Nestas interlocuções, trata a música pelo que ela também é: uma linguagem universal capaz de unir desconhecidos em uma mesma vibe.
Assim, ele fez parte dos presentes que enchiam sem lotar a vela Ópera, se sentirem como velhos amigos reunidos em torno da fogueira do improviso coletivo.

Isso prepara o terreno para a jogada maior: a música ilimitada de sua banda que já entrou acelerando a “mil por cien”.
Sempre entre o saxofone e o teclado, Kamasi tem ao seu lado, o pai, Rickey Washington, na flauta e clarinete.
Completavam o time trompete, bateria, dois teclados, contrabaixo, baixo elétrico e uma backing vocal de voz potente e invulgar, que arrebatou a plateia.
O sax de Kamasi parecia ter a força de um terremoto de vários minutos. Solos na escala Richter. Um virtuosismo, que porém, nunca caiu no exibicionismo.
Cada arranjo equilibrava técnica e melodia, mantendo a música palatável, sem perder profundidade.
Conhecido por integrar jazz, funk, soul, hip hop e gospel, Washington levou ao palco essa mistura sem fronteiras. O trompetista roubou a cena ao improvisar um rap, chamando o público para cantar junto.
A plateia respondeu, quebrando o proverbial gelo curitibano em uma catarse rara para um show de jazz.
Outro detalhe chamou atenção: quase ninguém sacou o celular. Sem telas acesas, a experiência foi vivida no presente, em um silêncio respeitoso.
Passado e futuro
Kamasi lembrou que sua primeira passagem pelo Brasil foi ao lado do lendário Stanley Clarke e reforçou a ligação afetiva com o país.
Em um dos momentos mais emocionantes, Kamasi contou uma história de sua filha de quatro anos. Ele disse que lhe deu um piano e que, em uma tarde, ela começou a dedilhar uma harmonia simples, repetida durante horas. A inspiração virou música.
“Agora nós transformamos essa melodia nisso”, anunciou o saxofonista antes de a banda lançar uma composição criada a partir da brincadeira infantil.

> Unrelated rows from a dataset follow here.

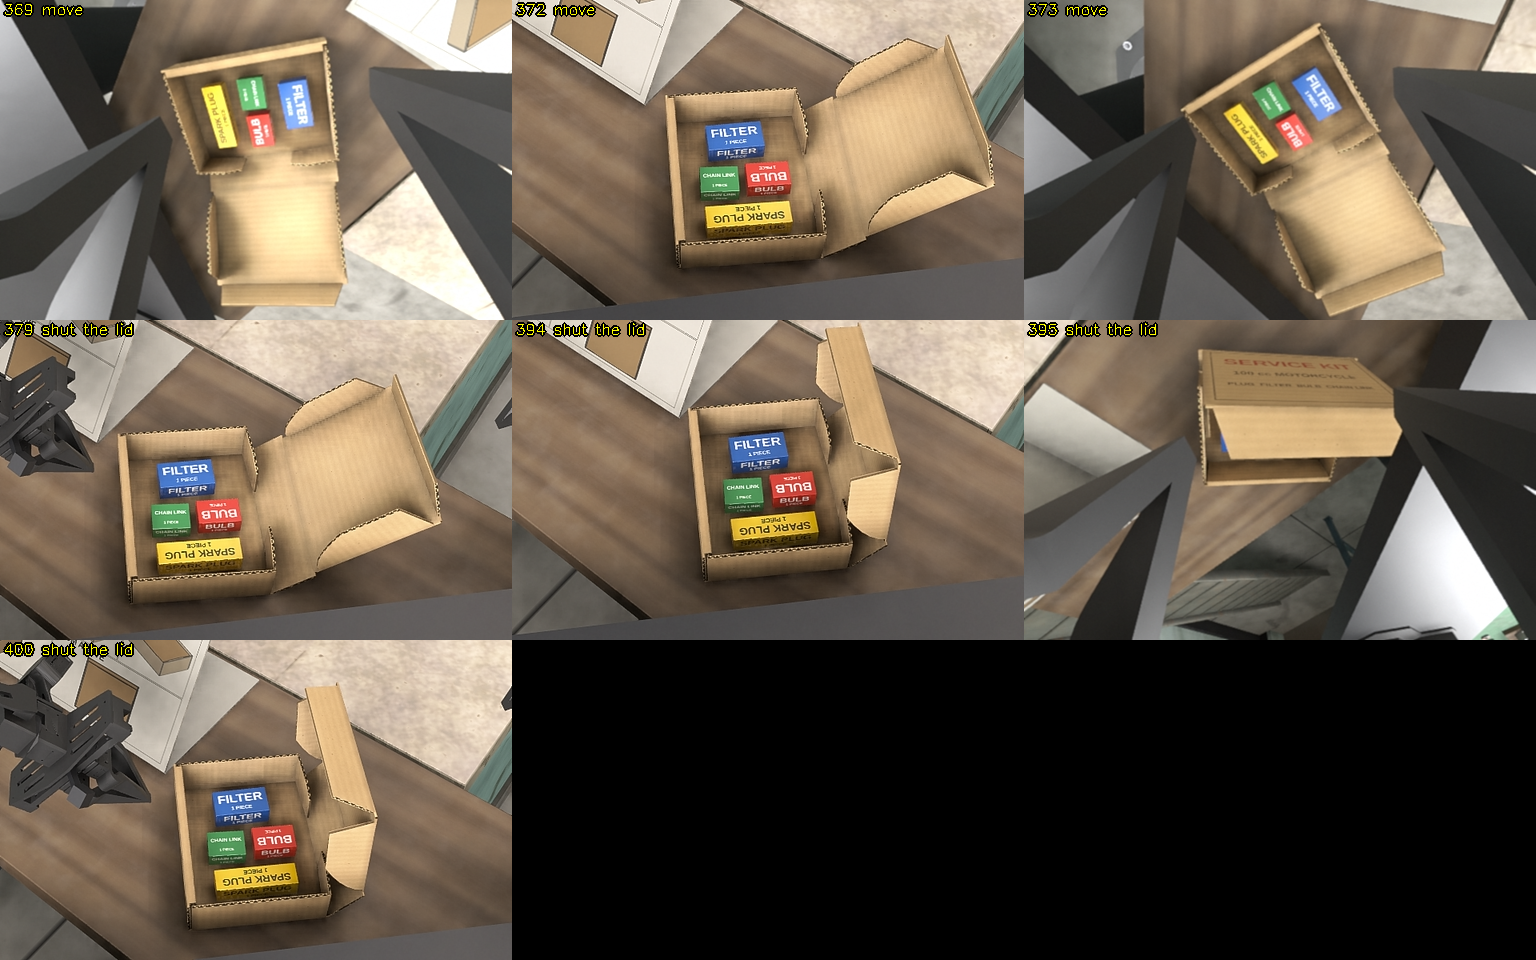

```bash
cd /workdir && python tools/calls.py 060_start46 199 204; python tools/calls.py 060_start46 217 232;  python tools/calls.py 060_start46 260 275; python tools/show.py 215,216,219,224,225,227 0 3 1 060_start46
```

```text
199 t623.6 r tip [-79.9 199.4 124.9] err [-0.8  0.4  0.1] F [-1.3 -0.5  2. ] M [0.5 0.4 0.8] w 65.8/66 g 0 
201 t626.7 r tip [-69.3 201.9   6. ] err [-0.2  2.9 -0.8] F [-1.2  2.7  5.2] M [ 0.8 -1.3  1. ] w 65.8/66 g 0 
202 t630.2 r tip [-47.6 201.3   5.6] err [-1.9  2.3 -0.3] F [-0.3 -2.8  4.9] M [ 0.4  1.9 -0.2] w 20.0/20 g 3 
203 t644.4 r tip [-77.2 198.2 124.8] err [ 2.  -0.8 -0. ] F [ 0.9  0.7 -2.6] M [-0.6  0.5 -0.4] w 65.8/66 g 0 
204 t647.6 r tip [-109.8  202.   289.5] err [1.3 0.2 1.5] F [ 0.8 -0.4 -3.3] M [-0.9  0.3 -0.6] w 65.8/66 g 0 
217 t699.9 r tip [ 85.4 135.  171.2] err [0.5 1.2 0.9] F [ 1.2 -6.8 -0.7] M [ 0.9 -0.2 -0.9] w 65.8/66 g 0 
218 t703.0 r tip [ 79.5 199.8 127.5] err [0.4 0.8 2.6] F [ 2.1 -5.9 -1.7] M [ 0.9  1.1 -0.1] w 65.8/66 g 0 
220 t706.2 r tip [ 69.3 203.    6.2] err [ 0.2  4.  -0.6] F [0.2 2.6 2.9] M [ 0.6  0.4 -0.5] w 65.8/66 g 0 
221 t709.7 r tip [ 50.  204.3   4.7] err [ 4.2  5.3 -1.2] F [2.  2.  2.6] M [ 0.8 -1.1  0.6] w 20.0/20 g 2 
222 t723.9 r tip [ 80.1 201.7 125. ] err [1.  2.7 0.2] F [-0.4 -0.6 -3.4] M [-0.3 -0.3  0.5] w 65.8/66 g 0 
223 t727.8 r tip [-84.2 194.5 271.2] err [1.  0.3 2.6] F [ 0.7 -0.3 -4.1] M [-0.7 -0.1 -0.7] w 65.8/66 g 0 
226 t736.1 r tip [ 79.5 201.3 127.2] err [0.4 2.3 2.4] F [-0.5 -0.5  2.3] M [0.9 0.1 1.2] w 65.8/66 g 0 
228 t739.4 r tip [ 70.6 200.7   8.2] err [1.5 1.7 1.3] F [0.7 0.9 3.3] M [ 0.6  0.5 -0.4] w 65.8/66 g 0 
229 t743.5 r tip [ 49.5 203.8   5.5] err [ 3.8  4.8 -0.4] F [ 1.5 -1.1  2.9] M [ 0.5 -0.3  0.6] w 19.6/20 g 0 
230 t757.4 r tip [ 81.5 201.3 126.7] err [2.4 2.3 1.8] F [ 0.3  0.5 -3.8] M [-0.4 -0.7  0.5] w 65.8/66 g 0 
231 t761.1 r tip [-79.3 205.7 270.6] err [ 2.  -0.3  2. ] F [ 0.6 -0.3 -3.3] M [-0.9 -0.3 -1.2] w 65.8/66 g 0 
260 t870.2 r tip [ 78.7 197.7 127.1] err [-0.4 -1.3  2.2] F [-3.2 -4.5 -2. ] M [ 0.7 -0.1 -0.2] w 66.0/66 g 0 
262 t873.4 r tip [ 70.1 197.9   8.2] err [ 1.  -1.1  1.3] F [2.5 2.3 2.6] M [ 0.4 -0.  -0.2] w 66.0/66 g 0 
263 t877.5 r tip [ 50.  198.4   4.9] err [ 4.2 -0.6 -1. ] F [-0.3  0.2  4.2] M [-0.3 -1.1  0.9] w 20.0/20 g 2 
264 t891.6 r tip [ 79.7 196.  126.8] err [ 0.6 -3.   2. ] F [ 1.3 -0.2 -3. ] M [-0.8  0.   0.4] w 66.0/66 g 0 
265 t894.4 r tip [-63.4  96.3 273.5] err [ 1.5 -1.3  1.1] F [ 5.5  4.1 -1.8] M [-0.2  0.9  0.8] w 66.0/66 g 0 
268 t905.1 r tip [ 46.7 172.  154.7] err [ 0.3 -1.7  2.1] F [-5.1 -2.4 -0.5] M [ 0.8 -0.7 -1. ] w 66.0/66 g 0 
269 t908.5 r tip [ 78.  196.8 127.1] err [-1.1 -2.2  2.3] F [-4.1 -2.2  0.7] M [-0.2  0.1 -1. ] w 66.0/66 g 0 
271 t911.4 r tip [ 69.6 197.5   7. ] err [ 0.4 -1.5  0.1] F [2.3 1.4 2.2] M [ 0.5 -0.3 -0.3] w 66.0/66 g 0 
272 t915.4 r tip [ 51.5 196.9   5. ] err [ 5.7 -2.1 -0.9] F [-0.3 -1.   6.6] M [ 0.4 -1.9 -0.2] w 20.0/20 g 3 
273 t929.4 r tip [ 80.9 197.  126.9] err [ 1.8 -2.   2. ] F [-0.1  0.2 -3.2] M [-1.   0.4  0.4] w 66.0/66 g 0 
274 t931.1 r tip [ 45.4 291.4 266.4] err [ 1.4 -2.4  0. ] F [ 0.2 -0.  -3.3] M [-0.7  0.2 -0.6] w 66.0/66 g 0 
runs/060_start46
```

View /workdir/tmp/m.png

O público vibrou com a delicadeza do gesto, que dê certa fora resumiu a noite: a capacidade do jazz de transformar intimidade em arte.
Kamasi Washington é considerado um dos nomes mais influentes do jazz contemporâneo desde The Epic (2015), aclamado como obra-prima.
Em seguida vieram Heaven and Earth (2018) e Fearless Movement (2024), que orienta a atual turnê.
No palco da Ópera de Arame, essas composições foram expandidas com improvisos que resgataram ancestralidade e afrofuturismo, enquanto exploravam lugares sonoro.
A sensação final é que a música, nas mãos de Kamasi e sua banda, ainda é inesgotável. Quando parece que já se acabaram as possibilidades dos instrumentos, eles acham novos caminhos.
Sempre generoso com o público, o saxofonista mostrou que a reinvenção do jazz passa por encantar e acolher. Deixar todo mundo à vontade para então receber, por inteiro, uma chuva de pedradas sonoras.